Le contexte
Un équipementier industriel français fabrique des équipements installés chez des clients finaux répartis sur tout le territoire. Jusqu’ici, une défaillance se traduisait par un appel, un déplacement, un diagnostic sur place, et parfois une seconde visite parce que la bonne pièce n’était pas dans le camion.
L’équipementier voulait deux choses : savoir à distance comment ses équipements se comportent réellement en exploitation, et pouvoir restituer ces données à ses clients, qui commencent à les réclamer et à qui la réglementation européenne sur les données en donne le droit.
Ce que nous avons fait
Nous avons ajouté une remontée de données cellulaire depuis les équipements vers AWS IoT Core, puis construit la plateforme qui exploite ces données.
- Ingestion et stockage des mesures, avec un modèle de données conçu pour que l’ajout d’un nouveau type d’équipement ne demande pas de reprendre la chaîne.
- Maintenance prédictive par apprentissage sur l’historique d’exploitation, pour déclencher une intervention avant la défaillance plutôt qu’après l’appel du client.
- APIs documentées de restitution des données aux clients finaux, conçues pour répondre aux obligations de portabilité introduites par le Data Act.
- Trois canaux de restitution sur une même source : ces APIs REST pour les clients finaux, un serveur MCP pour les agents, et les interfaces web utilisées en interne. Trois vues d’un même jeu de données, et non trois chaînes de traitement à maintenir en parallèle.

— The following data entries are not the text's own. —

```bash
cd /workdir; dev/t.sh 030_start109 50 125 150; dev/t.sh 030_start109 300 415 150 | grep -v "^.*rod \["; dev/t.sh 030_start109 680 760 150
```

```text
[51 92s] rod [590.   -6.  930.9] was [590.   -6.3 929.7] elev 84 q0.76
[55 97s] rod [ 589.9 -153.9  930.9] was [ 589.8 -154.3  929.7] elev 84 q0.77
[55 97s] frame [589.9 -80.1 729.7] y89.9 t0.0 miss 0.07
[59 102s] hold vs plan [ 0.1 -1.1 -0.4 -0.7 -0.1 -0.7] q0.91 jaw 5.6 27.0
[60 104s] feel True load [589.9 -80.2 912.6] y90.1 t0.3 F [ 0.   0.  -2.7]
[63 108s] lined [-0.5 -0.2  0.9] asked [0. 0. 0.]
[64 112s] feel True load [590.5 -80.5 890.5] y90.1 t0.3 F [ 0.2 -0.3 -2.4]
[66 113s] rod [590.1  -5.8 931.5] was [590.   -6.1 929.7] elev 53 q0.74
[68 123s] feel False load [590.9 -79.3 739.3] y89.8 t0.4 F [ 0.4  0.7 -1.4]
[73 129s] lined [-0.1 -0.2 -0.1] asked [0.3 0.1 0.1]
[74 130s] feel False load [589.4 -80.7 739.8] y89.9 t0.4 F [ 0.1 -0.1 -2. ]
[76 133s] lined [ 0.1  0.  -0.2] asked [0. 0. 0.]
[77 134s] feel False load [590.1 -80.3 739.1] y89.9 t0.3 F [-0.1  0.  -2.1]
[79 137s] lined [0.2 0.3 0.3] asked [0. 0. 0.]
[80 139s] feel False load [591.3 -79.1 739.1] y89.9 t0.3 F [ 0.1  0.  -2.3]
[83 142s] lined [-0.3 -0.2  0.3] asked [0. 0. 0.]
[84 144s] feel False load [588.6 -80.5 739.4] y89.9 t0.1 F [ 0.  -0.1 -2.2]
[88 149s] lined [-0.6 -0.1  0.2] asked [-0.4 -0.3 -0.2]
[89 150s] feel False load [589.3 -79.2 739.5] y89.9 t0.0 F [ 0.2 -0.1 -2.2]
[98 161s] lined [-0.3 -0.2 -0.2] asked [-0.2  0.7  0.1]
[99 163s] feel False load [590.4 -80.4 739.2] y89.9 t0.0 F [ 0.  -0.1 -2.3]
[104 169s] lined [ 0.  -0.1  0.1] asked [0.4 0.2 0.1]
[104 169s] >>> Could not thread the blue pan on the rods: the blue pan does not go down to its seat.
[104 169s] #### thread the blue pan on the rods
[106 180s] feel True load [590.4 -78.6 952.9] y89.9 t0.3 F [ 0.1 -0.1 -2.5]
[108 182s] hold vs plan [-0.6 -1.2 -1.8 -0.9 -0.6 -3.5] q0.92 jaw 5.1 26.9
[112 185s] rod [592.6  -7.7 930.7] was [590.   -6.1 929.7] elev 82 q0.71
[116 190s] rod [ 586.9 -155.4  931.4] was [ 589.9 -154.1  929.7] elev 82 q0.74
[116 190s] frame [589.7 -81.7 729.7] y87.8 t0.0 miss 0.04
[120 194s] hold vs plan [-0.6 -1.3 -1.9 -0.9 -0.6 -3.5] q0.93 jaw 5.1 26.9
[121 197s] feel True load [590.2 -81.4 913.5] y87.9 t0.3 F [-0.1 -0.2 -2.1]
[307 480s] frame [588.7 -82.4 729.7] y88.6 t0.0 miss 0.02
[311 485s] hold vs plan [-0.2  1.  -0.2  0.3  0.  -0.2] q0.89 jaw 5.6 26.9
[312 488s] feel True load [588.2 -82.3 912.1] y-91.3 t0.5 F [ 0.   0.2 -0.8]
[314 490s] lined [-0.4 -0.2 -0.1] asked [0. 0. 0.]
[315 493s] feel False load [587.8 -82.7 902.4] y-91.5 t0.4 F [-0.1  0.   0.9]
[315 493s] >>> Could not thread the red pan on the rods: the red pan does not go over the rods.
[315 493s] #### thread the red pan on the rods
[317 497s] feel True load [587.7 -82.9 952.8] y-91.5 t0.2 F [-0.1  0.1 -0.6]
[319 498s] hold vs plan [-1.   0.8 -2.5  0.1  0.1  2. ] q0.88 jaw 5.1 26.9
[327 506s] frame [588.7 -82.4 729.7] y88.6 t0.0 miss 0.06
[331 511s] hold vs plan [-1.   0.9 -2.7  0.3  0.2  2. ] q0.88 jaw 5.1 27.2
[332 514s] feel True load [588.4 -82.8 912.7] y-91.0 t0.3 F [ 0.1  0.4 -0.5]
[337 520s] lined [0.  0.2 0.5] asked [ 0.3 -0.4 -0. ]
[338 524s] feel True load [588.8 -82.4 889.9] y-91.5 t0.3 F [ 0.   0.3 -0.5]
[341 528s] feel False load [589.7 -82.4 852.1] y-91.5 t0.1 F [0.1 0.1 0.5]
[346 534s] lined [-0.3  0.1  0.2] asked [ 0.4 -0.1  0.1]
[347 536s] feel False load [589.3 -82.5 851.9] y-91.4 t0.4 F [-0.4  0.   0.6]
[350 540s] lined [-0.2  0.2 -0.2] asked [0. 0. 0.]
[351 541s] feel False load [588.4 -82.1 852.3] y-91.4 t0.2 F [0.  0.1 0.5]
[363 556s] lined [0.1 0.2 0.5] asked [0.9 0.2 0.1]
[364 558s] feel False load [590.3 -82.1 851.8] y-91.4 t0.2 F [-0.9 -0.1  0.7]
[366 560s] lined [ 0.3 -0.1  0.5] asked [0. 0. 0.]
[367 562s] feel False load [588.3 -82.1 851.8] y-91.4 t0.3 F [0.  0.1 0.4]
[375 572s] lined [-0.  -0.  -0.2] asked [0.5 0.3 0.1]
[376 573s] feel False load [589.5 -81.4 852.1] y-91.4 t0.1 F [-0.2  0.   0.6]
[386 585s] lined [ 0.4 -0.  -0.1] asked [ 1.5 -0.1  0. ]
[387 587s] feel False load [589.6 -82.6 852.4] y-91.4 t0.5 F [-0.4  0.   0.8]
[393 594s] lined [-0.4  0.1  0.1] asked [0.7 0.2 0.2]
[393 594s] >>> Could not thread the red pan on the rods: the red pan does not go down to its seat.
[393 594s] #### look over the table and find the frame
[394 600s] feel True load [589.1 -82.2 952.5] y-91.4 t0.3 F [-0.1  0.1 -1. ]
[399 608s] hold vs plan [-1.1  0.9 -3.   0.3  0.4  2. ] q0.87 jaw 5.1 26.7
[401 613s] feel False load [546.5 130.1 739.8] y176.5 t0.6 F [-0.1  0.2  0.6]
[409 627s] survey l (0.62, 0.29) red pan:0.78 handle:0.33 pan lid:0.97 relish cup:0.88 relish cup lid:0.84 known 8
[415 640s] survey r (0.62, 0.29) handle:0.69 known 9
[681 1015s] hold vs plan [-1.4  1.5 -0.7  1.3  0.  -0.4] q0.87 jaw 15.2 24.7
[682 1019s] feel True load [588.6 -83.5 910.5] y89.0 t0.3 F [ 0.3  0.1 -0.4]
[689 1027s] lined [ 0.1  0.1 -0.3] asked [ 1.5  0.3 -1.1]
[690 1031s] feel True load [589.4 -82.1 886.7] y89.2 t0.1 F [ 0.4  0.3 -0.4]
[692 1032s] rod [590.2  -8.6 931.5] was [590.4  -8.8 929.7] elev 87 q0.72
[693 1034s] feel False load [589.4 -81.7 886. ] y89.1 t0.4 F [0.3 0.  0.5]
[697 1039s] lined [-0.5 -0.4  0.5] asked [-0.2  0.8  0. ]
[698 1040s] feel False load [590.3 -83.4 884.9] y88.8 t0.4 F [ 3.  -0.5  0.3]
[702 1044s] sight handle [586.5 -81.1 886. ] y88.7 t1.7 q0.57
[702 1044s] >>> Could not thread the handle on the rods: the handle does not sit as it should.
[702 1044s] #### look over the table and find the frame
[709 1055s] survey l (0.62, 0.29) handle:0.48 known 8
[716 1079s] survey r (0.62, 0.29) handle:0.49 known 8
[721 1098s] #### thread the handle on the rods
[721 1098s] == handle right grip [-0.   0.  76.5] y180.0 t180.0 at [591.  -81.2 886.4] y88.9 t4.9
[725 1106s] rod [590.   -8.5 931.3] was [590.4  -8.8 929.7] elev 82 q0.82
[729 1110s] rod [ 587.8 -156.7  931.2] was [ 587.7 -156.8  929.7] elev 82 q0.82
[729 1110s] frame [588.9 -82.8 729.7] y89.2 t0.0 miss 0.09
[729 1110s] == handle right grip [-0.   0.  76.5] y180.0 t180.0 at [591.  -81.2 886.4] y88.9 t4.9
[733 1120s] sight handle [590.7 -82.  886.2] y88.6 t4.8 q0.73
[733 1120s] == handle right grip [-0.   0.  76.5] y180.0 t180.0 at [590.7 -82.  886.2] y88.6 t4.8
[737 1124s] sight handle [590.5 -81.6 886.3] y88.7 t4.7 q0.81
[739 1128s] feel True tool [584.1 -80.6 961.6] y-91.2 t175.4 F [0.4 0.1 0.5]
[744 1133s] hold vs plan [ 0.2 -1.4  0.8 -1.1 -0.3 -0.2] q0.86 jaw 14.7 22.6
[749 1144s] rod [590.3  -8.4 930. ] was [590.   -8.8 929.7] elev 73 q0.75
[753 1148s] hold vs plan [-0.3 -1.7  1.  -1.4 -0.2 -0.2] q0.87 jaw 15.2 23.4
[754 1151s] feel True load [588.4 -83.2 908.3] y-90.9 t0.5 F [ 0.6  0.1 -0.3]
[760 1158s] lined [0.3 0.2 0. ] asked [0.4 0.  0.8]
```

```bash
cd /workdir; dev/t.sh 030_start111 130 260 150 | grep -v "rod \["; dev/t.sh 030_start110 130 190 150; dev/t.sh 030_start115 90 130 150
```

- Des interfaces d’administration pour la gestion du parc et le suivi du SAV.
Le résultat
Les interventions se planifient au lieu de se subir, et le SAV répond avec l’historique complet de l’équipement sous les yeux.
La restitution de données, abordée au départ comme une contrainte réglementaire, s’est révélée être un argument commercial : l’équipementier vend désormais la visibilité sur les équipements comme un service, à des clients qui en avaient besoin sans savoir la demander.
Le point le plus délicat n’était pas le modèle prédictif mais le seuil d’alerte. Il arbitre entre fausses alertes et pannes manquées, et ce compromis appartient à l’équipe de maintenance, pas au modèle : un réglage métier, exposé comme tel, plutôt qu’un paramètre enfoui dans un notebook.